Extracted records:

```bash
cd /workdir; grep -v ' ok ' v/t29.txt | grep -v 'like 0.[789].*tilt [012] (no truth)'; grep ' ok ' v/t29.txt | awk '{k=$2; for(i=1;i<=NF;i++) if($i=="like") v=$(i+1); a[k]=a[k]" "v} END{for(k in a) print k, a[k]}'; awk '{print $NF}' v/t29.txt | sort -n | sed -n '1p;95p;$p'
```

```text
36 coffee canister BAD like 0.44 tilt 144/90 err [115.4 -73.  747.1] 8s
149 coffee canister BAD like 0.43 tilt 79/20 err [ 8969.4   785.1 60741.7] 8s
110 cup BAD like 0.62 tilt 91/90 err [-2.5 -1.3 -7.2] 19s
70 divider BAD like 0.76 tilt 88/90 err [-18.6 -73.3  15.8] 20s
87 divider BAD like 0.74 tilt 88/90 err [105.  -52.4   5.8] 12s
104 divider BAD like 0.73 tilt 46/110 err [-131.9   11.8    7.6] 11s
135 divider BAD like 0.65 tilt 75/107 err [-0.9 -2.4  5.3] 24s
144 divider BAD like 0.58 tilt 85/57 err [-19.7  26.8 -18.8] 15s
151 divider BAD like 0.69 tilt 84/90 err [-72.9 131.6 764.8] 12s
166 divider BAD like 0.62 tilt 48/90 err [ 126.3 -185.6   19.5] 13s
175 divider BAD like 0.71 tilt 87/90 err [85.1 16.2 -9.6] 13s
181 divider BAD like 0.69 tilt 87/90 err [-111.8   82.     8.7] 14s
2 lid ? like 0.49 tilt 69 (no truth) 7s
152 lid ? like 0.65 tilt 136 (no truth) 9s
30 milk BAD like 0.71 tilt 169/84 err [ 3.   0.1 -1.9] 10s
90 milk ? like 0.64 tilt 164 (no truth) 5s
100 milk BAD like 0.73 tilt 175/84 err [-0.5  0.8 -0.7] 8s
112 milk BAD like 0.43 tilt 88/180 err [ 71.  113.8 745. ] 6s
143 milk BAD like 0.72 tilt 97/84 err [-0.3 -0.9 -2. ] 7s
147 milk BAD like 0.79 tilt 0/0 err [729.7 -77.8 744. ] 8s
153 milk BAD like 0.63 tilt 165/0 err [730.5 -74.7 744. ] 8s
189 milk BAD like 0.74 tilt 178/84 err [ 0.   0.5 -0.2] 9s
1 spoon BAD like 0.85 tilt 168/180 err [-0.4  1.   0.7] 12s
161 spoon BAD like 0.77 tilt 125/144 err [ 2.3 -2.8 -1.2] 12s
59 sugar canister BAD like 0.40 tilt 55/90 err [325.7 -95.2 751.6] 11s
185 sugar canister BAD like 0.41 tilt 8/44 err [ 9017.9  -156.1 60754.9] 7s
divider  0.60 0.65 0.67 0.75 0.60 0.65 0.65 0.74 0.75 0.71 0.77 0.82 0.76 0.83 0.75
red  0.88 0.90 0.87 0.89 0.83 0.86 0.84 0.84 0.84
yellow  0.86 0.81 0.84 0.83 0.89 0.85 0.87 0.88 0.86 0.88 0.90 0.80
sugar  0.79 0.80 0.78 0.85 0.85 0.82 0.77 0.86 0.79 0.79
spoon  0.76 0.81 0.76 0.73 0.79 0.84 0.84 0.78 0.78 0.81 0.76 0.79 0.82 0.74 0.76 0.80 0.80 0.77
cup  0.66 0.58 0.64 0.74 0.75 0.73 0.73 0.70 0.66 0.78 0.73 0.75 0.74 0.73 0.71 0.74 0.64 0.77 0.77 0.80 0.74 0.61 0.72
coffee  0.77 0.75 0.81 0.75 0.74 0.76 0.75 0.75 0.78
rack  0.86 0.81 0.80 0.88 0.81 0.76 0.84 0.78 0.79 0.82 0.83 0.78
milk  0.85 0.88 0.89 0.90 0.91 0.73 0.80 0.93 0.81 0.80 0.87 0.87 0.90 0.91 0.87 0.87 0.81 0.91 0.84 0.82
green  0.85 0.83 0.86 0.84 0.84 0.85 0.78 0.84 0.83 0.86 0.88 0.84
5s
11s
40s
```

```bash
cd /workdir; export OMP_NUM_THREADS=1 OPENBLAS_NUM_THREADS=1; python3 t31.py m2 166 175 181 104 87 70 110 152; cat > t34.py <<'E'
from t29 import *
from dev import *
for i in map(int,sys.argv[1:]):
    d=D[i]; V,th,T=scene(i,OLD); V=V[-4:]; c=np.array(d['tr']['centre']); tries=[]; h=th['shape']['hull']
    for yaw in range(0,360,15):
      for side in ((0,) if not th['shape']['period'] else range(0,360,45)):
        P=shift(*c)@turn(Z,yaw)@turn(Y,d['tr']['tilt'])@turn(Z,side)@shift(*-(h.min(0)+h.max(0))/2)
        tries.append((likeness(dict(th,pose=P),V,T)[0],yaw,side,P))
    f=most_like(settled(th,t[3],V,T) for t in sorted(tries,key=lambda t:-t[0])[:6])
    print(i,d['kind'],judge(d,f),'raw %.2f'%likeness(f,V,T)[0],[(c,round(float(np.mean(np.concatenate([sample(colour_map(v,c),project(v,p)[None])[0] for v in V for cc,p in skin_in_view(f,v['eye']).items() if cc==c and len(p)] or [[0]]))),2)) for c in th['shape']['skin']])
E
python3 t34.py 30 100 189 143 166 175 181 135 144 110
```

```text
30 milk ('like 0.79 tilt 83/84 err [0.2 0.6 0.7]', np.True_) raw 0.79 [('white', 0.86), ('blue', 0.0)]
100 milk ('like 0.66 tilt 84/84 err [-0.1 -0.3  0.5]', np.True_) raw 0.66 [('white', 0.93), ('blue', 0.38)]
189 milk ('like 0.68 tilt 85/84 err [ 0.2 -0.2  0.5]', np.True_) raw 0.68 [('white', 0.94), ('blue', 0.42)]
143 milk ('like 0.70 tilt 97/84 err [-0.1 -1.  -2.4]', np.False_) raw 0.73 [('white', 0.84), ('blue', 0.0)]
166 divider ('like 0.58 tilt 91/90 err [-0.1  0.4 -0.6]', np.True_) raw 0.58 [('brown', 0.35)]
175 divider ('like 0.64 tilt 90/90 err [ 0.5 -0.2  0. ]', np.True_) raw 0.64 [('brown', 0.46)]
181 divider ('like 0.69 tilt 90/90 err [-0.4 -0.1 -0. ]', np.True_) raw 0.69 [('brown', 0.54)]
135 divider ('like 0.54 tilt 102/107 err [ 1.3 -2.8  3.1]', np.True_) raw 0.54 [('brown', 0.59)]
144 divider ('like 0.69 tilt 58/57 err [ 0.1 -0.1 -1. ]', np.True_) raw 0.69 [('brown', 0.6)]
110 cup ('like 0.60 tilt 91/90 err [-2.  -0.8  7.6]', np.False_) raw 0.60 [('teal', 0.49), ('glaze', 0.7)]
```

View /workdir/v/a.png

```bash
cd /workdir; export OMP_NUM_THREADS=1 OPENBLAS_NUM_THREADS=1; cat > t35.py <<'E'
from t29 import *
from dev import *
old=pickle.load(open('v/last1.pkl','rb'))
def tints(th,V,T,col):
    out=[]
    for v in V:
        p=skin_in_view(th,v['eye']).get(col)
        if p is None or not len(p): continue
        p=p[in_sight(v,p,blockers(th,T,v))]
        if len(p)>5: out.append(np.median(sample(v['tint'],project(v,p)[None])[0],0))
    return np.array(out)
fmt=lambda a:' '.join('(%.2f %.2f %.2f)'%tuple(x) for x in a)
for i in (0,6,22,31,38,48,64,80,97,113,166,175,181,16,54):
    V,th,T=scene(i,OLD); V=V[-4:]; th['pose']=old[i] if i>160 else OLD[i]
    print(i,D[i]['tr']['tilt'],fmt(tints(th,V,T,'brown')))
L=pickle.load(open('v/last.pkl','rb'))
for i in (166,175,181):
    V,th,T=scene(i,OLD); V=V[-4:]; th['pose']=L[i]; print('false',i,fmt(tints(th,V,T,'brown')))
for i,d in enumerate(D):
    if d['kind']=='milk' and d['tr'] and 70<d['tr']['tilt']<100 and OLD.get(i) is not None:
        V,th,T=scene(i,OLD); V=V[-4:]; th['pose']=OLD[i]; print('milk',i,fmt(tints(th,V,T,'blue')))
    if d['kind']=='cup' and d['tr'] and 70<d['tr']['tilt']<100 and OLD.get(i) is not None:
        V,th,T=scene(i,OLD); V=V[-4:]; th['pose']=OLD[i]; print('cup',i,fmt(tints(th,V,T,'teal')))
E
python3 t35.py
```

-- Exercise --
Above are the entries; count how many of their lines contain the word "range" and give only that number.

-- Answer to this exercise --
2